There are two main summation types:

a) temporary (consequent) - when one nerve fiber is stimulated repeatedly with subliminal stimuli frequently, these stimuli are summed up to give response in the muscle; as a summation result sufficient mediator quantity is released and answer reflectory reaction occurs; example: sneezing reflex occurs at stimulus prolonged action to nasal mucosa receptors;

b) spatial - when two afferent nerve fibers supplying a muscle are stimulated separately with subliminal stimulus, there is no response; but, if both the nerve fibers are stimulated together with stimulus of same strength, the muscle contracts - this is called spatial summation; with other words, space summation occurs at simultaneous irritation of different sensory nerves conducting excitement in one and the same nervous center; its role is in fatigue liquidating (activity type changing); example: semitendineal muscle contraction reflectory contraction at simultaneous tibular and fibular nerves subliminal irritation because subliminal irritation of one nerves from them does not cause any contraction.

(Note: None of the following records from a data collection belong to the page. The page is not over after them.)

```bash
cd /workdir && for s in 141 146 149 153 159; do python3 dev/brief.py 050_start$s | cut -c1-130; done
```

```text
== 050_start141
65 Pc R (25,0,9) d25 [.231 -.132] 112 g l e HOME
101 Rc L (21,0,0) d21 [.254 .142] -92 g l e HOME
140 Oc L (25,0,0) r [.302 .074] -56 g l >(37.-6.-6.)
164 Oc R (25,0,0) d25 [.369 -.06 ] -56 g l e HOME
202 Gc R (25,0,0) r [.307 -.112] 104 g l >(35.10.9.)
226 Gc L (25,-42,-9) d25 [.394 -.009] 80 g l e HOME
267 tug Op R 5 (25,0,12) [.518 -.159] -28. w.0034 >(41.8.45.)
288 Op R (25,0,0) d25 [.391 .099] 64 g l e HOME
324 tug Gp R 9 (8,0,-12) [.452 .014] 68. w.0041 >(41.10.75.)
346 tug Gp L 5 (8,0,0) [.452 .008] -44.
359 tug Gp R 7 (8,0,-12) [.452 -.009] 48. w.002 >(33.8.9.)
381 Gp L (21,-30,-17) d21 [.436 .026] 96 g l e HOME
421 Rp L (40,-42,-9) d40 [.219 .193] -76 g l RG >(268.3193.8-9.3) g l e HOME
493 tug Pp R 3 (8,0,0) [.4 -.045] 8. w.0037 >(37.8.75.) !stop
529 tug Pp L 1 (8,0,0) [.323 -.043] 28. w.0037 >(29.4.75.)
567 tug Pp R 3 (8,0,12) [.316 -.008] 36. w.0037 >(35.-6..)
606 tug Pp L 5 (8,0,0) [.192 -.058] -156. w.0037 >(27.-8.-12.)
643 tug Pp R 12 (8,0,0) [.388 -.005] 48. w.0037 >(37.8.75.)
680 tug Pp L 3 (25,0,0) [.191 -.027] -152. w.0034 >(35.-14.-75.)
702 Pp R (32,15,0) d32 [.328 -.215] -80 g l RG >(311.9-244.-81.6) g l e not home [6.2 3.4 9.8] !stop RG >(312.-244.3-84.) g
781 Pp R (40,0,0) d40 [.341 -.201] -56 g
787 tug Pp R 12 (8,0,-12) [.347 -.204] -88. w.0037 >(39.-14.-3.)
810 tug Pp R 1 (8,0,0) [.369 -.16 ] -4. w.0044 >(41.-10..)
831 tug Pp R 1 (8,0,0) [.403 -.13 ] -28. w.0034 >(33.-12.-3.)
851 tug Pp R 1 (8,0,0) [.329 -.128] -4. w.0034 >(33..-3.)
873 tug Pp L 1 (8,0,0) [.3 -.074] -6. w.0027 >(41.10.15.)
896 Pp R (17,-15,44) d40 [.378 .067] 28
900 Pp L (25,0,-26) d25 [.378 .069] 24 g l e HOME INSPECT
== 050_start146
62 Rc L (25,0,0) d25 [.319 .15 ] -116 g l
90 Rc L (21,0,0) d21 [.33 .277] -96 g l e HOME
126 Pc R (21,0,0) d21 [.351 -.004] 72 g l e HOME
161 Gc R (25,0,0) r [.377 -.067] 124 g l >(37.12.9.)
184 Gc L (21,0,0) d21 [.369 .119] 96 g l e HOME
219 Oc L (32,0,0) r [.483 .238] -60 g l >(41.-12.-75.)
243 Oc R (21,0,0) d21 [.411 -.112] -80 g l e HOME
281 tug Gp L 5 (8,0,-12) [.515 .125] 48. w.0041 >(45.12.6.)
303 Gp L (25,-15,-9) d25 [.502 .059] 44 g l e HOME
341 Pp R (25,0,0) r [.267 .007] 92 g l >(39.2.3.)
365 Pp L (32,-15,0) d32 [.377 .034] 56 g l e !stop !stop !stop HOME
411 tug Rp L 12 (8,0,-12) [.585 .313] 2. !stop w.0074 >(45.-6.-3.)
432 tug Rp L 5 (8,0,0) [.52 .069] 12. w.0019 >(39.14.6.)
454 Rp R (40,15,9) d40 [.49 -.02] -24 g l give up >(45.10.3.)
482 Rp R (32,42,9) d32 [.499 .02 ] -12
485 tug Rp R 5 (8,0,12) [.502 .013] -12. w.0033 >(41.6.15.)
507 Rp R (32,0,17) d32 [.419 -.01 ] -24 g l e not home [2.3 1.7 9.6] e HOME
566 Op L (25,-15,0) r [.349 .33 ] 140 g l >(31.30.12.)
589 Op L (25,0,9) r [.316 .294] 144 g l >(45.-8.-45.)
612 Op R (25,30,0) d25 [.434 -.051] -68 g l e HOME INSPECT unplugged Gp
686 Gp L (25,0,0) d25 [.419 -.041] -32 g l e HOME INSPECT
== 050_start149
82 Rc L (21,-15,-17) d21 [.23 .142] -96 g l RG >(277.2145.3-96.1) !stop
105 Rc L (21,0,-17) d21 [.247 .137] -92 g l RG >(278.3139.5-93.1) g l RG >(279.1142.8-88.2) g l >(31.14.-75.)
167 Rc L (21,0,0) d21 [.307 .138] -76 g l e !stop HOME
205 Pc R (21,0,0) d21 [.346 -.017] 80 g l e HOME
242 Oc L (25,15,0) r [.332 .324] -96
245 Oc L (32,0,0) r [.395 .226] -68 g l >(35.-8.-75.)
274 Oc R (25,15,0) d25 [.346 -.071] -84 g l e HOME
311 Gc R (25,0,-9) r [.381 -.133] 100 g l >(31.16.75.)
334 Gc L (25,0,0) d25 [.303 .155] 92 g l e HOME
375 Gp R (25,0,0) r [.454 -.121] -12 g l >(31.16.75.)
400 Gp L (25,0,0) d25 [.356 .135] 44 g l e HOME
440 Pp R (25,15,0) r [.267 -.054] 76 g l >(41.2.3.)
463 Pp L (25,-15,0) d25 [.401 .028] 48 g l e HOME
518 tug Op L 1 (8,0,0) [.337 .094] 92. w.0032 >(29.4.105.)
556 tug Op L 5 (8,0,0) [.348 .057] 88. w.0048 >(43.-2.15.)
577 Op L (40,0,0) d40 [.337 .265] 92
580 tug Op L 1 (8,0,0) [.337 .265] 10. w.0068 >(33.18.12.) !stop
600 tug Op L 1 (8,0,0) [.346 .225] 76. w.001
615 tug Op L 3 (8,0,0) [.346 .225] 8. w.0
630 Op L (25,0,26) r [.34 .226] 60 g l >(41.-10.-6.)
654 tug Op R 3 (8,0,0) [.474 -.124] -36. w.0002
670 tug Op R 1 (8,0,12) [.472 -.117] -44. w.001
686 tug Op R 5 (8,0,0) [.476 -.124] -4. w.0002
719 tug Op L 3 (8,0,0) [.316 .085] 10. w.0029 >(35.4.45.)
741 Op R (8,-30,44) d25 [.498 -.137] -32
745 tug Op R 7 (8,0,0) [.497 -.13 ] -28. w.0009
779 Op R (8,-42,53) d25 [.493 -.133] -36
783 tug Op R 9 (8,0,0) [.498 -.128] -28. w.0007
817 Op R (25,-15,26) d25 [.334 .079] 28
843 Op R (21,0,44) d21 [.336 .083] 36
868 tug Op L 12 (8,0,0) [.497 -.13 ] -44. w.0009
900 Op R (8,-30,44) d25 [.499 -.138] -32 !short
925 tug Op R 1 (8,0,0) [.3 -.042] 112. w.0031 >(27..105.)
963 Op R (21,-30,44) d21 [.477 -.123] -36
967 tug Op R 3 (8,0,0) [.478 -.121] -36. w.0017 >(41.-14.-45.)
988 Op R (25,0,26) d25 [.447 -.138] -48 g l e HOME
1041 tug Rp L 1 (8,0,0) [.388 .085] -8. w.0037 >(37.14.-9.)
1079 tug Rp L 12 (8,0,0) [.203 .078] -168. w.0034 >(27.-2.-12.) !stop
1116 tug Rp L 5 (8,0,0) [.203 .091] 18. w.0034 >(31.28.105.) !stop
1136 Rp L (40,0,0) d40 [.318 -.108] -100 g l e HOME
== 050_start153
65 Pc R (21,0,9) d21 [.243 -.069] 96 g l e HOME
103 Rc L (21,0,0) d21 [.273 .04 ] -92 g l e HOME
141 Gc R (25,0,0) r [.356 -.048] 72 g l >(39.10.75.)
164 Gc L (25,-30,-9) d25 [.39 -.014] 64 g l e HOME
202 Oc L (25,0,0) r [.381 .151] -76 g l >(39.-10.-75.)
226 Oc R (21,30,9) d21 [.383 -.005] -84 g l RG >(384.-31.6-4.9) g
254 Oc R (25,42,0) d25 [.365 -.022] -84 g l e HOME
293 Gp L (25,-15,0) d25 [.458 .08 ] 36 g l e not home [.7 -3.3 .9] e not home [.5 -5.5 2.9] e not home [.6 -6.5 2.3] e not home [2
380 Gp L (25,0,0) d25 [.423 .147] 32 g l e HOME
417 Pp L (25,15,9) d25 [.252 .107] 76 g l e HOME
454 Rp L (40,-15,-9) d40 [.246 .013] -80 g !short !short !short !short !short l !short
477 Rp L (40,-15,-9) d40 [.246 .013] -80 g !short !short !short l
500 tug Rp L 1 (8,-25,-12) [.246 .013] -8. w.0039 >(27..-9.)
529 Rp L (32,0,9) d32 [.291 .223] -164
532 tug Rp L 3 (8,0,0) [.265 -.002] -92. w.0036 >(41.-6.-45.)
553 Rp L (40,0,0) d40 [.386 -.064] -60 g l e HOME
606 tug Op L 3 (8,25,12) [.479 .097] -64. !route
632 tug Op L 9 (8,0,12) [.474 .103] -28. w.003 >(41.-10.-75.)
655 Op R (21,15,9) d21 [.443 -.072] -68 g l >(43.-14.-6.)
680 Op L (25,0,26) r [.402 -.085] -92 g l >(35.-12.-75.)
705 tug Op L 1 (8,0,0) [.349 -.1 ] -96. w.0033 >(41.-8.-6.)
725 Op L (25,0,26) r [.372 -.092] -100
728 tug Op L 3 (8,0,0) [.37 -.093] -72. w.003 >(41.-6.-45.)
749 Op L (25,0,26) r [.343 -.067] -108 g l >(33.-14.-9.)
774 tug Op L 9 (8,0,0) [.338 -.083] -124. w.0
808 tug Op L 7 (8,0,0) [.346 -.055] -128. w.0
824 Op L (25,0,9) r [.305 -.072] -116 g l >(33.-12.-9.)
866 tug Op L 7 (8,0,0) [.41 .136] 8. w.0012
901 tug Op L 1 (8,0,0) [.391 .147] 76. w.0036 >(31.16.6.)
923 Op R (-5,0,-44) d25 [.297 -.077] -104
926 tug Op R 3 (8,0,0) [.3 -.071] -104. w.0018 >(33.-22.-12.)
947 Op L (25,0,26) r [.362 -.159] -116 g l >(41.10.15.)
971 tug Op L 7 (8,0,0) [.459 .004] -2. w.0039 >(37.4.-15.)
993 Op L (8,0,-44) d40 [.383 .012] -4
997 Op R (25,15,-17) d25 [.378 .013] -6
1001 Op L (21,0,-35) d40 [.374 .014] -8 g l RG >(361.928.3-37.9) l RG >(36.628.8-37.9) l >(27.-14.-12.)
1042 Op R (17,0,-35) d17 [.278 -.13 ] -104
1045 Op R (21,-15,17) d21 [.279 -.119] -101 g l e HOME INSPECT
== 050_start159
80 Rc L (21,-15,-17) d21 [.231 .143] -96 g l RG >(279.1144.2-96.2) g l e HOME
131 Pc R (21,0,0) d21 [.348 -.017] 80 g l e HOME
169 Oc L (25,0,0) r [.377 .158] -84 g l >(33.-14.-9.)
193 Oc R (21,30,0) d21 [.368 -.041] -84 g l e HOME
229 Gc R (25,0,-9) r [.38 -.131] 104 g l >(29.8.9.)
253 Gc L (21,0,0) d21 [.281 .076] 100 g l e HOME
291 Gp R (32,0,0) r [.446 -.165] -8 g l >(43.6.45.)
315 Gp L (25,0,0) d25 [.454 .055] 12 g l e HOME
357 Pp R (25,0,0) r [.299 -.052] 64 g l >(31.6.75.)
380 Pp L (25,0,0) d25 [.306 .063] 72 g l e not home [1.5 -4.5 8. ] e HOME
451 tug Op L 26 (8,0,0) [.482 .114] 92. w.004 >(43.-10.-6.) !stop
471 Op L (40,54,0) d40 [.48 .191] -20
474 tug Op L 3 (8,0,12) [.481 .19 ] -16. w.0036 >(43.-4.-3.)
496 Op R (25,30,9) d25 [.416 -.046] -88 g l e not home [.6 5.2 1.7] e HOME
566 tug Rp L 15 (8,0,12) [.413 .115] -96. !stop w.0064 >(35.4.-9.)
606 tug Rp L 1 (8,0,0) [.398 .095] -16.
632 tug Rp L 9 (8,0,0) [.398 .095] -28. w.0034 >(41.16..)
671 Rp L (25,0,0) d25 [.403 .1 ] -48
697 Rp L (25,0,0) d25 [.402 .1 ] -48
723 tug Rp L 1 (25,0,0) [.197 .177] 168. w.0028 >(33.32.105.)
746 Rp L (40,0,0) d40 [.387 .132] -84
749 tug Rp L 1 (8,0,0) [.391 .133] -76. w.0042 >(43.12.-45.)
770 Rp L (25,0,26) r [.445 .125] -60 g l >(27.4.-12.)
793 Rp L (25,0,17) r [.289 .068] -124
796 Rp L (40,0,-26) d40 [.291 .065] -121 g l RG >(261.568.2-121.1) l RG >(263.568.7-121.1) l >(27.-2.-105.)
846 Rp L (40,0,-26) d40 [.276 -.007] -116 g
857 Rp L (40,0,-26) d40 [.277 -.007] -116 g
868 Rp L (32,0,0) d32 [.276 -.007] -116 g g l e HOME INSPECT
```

4. Excitement rhythm transformation. Nervous centers are able to transform frequency and rhythm of coming impulses 2 main types:

a) reducing -

• in synapses – 3-5 EPSP (exciting post-synaptic potentials) will give just 1 action potential;

• if impulses come in nervous center with a frequency which is bigger than this nervous center lability than this nervous center will answer with rate corresponding to its abilities id est with more rare impulsation;

b) increasing –

• space summation is in the base of it;

• nervous center can answer with a series of impulses to a singular irritation coming outside.

5. Automatism. It is a distinguishing feature of vital nervous centers.

6. Chemothropy is selective high sensitivity to chemicals action. For instance, carbonic acid chemothropy to respiratory center.

7. Reflectory afteraction is expressed in following: answer reflectory reaction is present during some time after stimulus action stoppage. Afteraction duration can be more than stimulus duration in many times. There exists direct dependence: the stronger and more durable irritation acts to the receptor, the more durable is afteraction. This feature reasons are in following: trace depolarization, nervous impulses circulation (ring connection existence between neurons of a given center).

8. Tiredness – they belong to the structures with the biggest tiredness among all nervous system parts. It is determined by nervous center low lability. It is expressed in reflectory answer gradual decreasing and further stoppage in a case of prolonged stimulus action. It is a result of synaptic transmission disorder.

9. Rhythmical activity. All neurons can be divided into 2 groups:

a) “silent”:

• they are non-excited without irritation;

• they answer only to epiliminal stimuli;

• they answer only to stimulating actions;

b) “rhythmically active”:

• they are excited without stimulus;

• they react even to subliminal stimuli;

• they give reaction both to stimulating and to inhibitory actions.

Mechanism: ring connection between neurons.

Role:

• CNS sensitivity increasing to the stimulus;

• CNS functional possibilities expanding;

• CNS flexibility and plasticity providing.